Years ago I worked with a woman who won nine million dollars in the California state lottery. The lottery folks suggested she take a monthly payout but she said no thanks, she wanted it all. After taxes she got just over three million dollars.

This woman – let’s call her Claire – was the administrative assistant in the Marketing department. I didn’t know her, but my friends would point her out at company picnics. “That’s Claire,” they would say. “She’s the one who got three million dollars and did not quit her job.”
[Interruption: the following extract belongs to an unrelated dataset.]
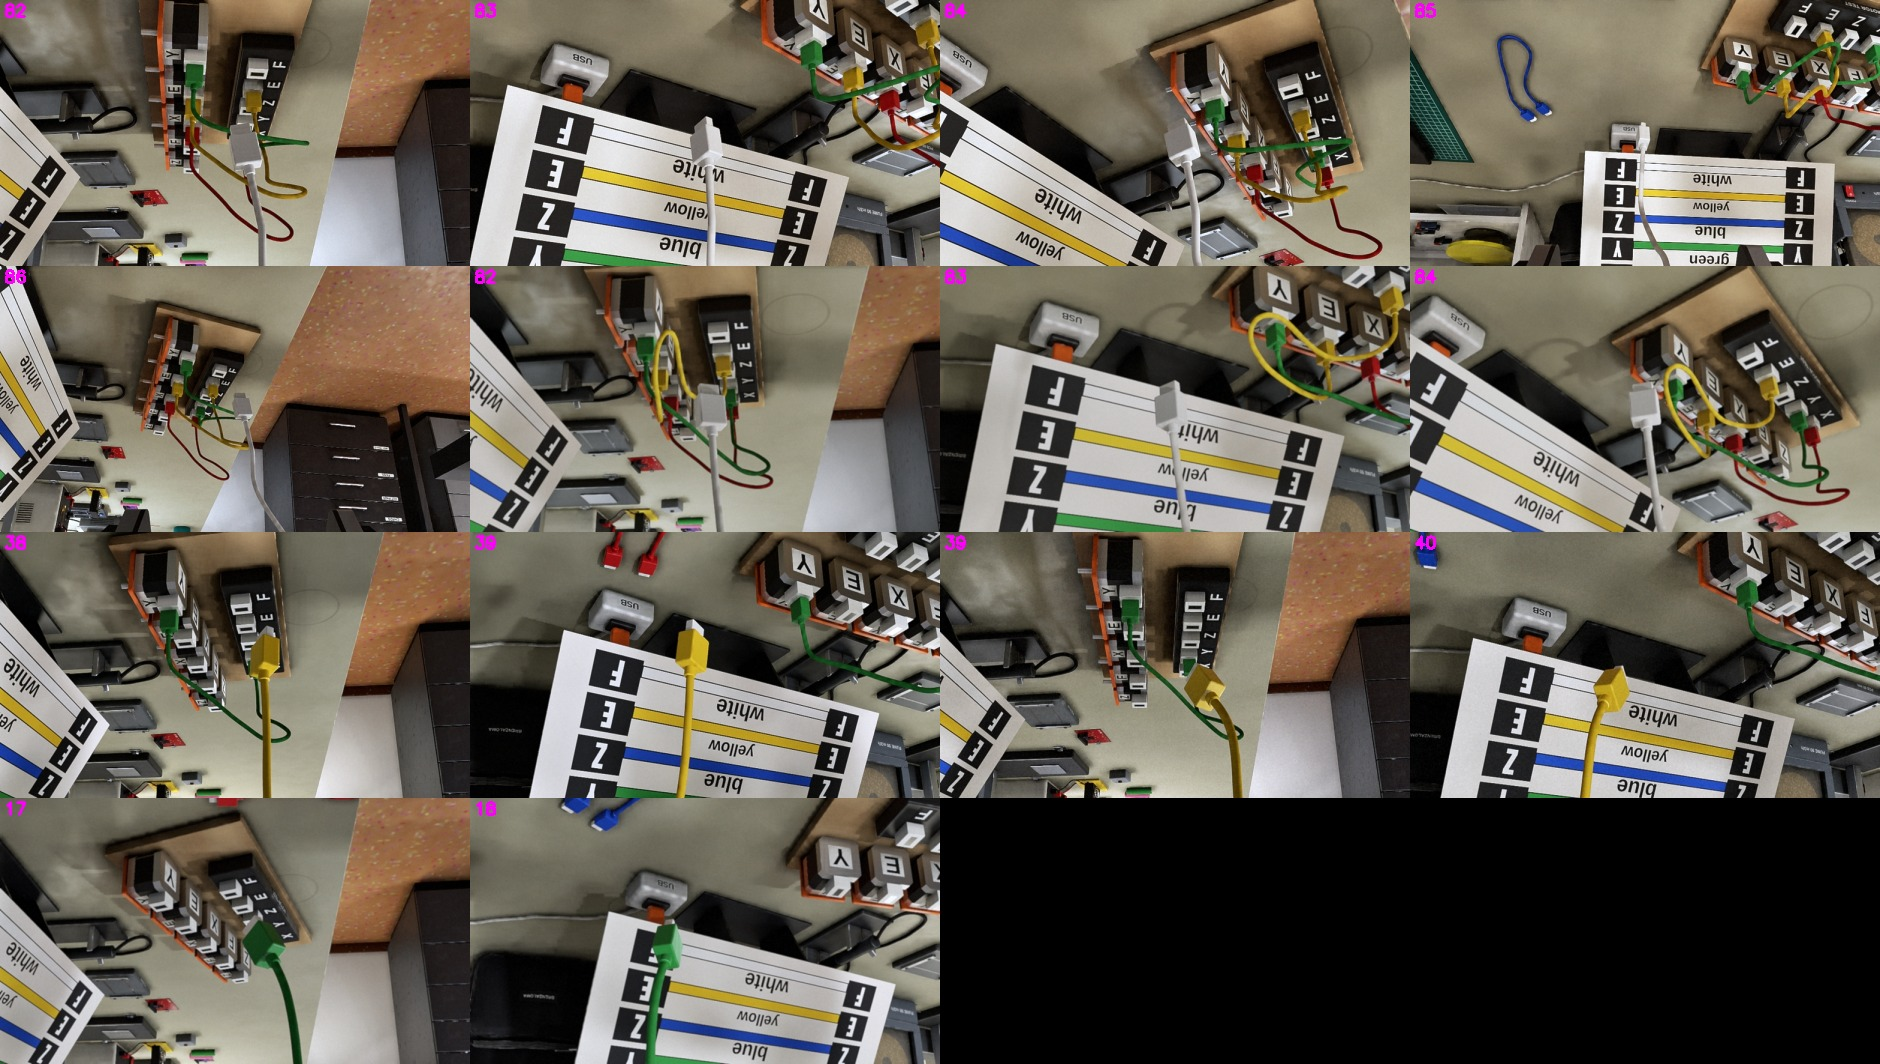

Back before she won the lottery, Claire used to drive an old Honda that was stolen one night. She reported the theft to the police but in her view, they did not do enough to track down her car. So, Claire drove her rental around town until she spotted her stolen car, then called the police and told them to come get it. Which they did.

After Claire became a multimillionaire, she still drove that beat up recovered Honda to work.

When people used to tell me these stories, I imagined what I would do if somebody handed me three million dollars. None of my fantasies involved staying at my job, although my job was, to me, more interesting than being the admin for the Marketing department.

In more recent years I’ve thought that perhaps Claire, like many women of my generation, was so busy proving that women could succeed in the workplace that we did not have the bandwidth to consider work more critically. Sure, there are all kinds of books and articles about how tough it is for women to balance motherhood and career (Motherhood. Right. As if every child born was a reenactment of the Virgin Birth with no male participation.). But spilling the beans on the dirty little secret that work itself sucks, aside from the parenting angle, seems largely to be the province of men who don’t need to prove they belong on the job.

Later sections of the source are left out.